Carrying capacity as constraint for maximum efficient CDR in agricultural soils

Enhanced Rock Weathering (ERW), in which crushed basaltic rocks are spread on croplands, has emerged as a promising carbon dioxide removal (CDR) approach to mitigate climate change impacts. Important known constraints on weathering rates include temperature, humidity, and feedstock grain size. However, the quantitative prediction and optimization of CDR is currently limited by uncertainty in the processes and rates governing weathering and export.

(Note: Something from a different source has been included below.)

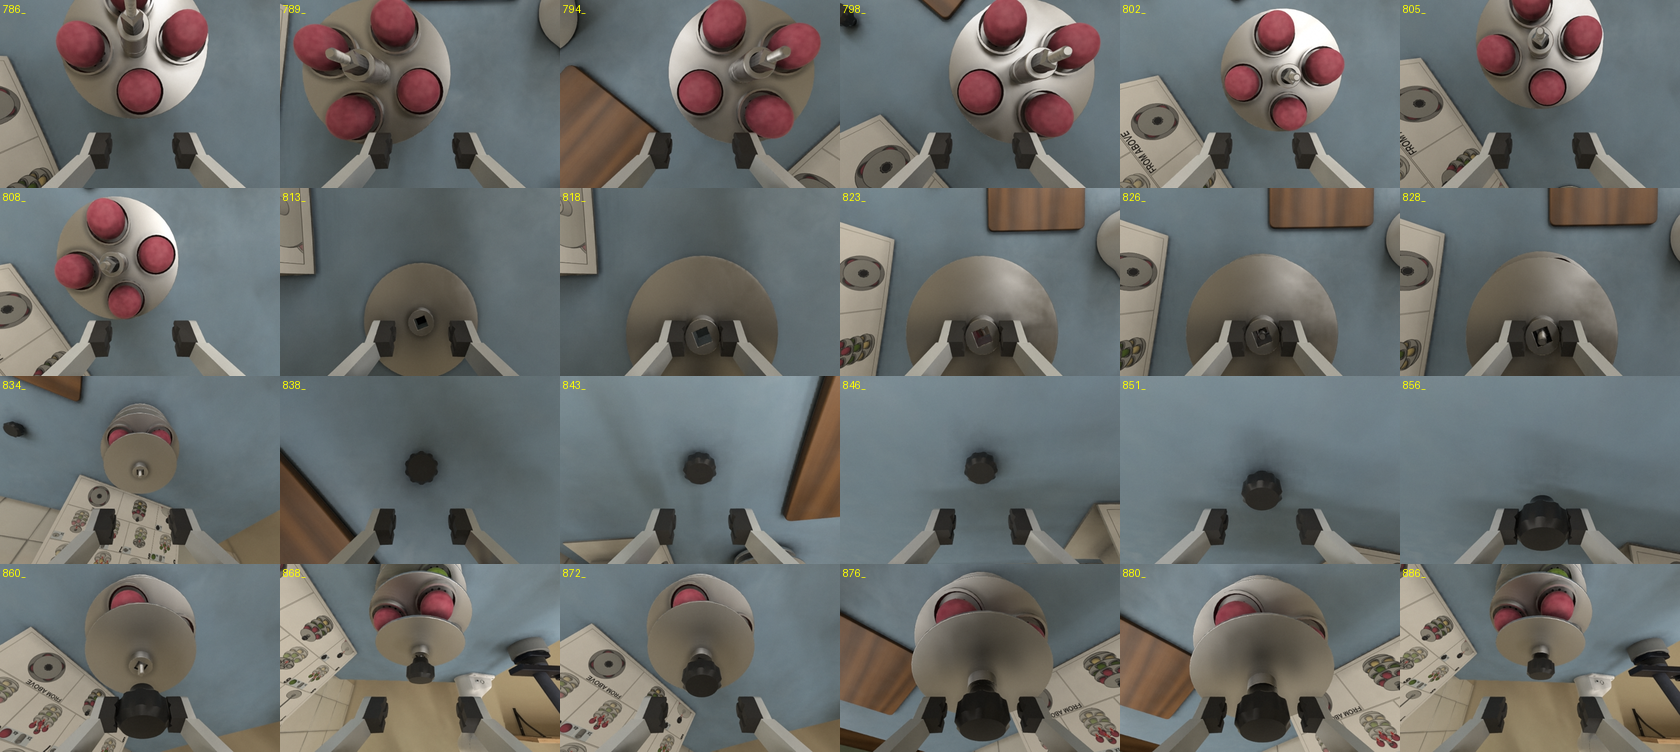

Here, we propose to evaluate the product of effective groundwater recharge and dissolved inorganic carbon (DIC) concentrations as a measure of CDR. Since maximum DIC concentrations in pore water are controlled by soil gas PCO ₂ and achievable Ca and Mg concentrations from weathering, we define this CDR flux as the “carrying capacity”. We consider the onset of precipitation of secondary Ca-carbonate minerals in solution due to the accumulation of ERW reaction products in the shallow soil pore water as the upper limit for the effective generation of CDR. Our results therefore present values of “maximum efficient CDR”, yielding CDR export to groundwater in the absence of carbonate mineral precipitation, as a function of effective groundwater recharge. Extending the carrying capacity concept to global croplands highlights the potential importance of groundwater recharge in determining regions with highest ERW potential. Given the simplifying assumptions in our assessment, we estimate a global CDR potential of 0.15 and 0.85 Gt CO ₂ yr ^− 1 . Our results indicate that regions with high groundwater recharge and feedstocks rich in leachable Mg provide the highest potential for efficient CDR generation, assuming feedstock dissolution is not limiting. Our analysis does not account for CDR losses in the near field or far-field zone, for example due to nitrification or the release of stored acidity, but also omits soil exchange and other reactions that may restrict calcite precipitation and thus lead to higher maximum efficient CDR.